Plot Details: This opinion reveals everything about the movie''s plot.
I'd hazard the guess that most American male Baby Boomers who read more than a few novels read Joseph Heller's Catch-22, and pretty much all of us knew what "catch-22" was -- not just the epitome of contradictory demands but particularly the Yossarian could not get sent home for being crazy because his not wanting to go on more bombing missions showed that he was not crazy. Flyers who went on without complaint were in some ways crazy, but could only be processed out if they asked to be... and if they asked that proved that they weren't crazy.

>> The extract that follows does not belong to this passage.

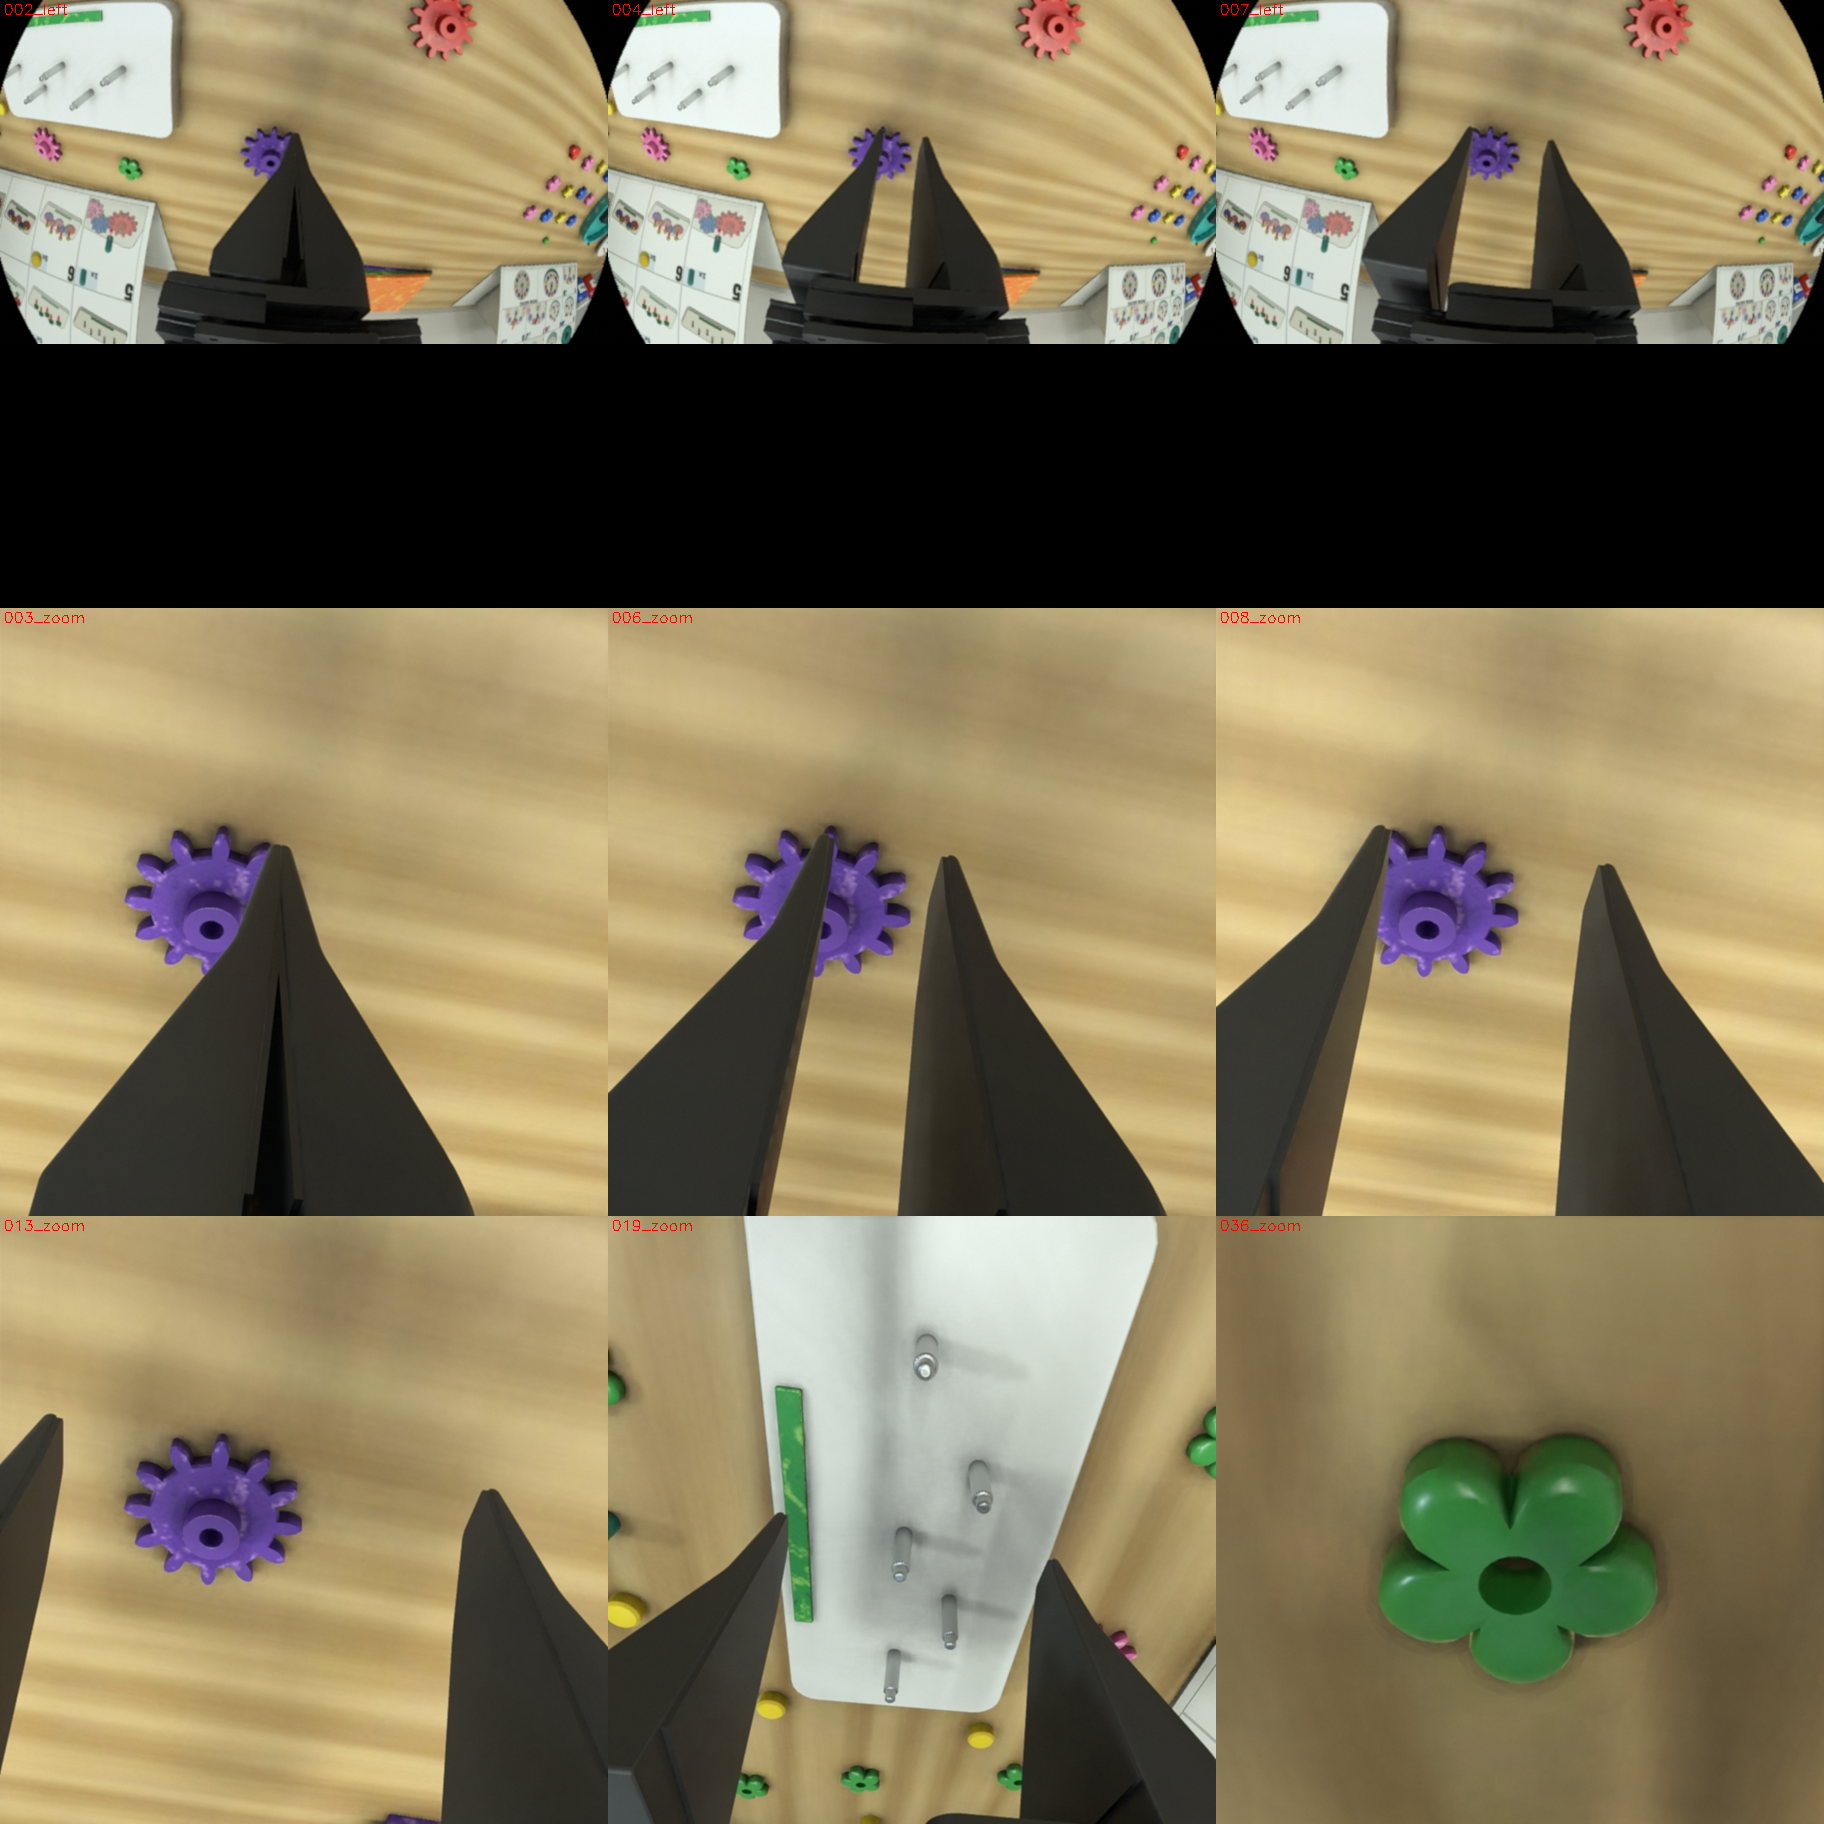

Can you make a movie out of that? Yeah. Could anyone have made a great movie from Heller's sprawling and highly repetitious novel? I don't think so. Riding the success of "Who's Afraid of Virginia Wolf?" and "The Graduate," Mike Nichols tried and failed with a large budget (he joked that he commanded the sixth largest air force in the world while shooting the film near Guaymas, Sonora on the east side of the Gulf of California (sometimes called the Sea of Cortez), a formidably talented cast, and the brilliant innovative camerawork of David Watkin (Help!, Chariots of Fire, Out of Africa).
I have a special affection for the movie "Catch-22" because, when I lived in Tucson in the mid-1970s, I went to the beach where the movie was filmed many times. The runway was still there (and probably remains visible today), and, reportedly, some of the sand had been shipped in for the movie. The movie begins with the sun rising over Teta de Cabro (goat teat mountain) and ends with a long, complicated helicopter shot following Yossarian after he jumps out of a hospital window, crosses the runway on which a parade is marching away, runs into the water while inflating a small, bright yellow life raft and then pulls farther and farther away, showing the bay and dry Sonora desert mountains.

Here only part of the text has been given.